Just off the Podium: Yonder Alonso, Padres, Steve Lombardozzi, Nationals, and Kirk Nieuwenheis, Mets
American League Rookie of the Year
Bronze Medal: Ryan Cook, Athletics
Yoenis Cespedes was the big name rookie for Oakland coming into this season. Jarrod Parker was the big get in the Trevor Cahill trade with Arizona in the offseason. But who has outperformed both so far this season in the Bay Area? Ryan Cook. Cook has appeared in 23 games for Oakland and has only given up a run in one appearance for an exquisite 0.75 ERA. He’s the Athletics closer of the future if they decide to deal Brian Fuentes and Grant Balfour at the trade deadline.
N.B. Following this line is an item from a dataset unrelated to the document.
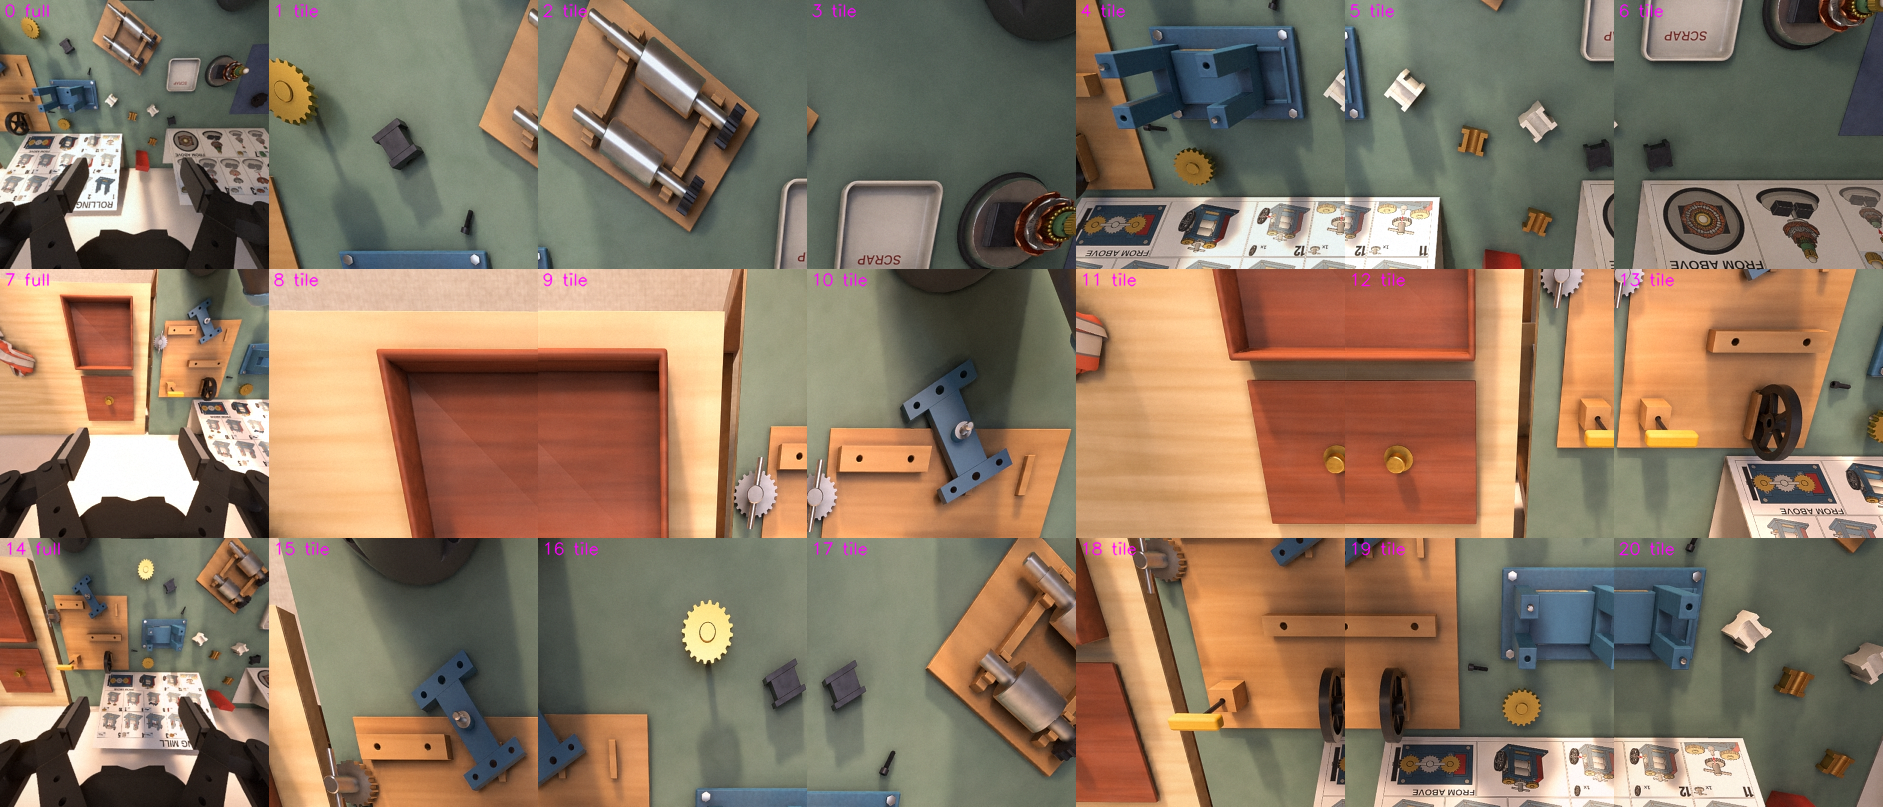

Silver Medal: Mike Trout, Angels
I think when we reach the end of this season Mike Trout will end up as you 2012 AL Rookie of the Year. For now though, he’ll have to settle for the silver. Trout has been even better than Bryce Harper since they got called up on the same day. Trout leads all rookies in batting average at .315 and stolen bases with nine. He’s second among all rookies in OPS and OBP (behind Harper) and in slugging (behind Will Middlebrooks). More importantly he’s been the spark plug for a languishing Angels team that has surged since his call-up.
Gold Medal: Yu Darvish, Rangers
Darvish keeps his top spot in my rankings, for now. Darvish leads American League rookies in wins (7) and strikeouts (71) while keeping together a solid 3.21 ERA. Darvish’s .230 batting average against has been great, but when you add in his wildness thus far, his WHIP is at a 1.44. With the way Trout has come out of the gate, Darvish’s days on the top of the rookie heap may be numbered.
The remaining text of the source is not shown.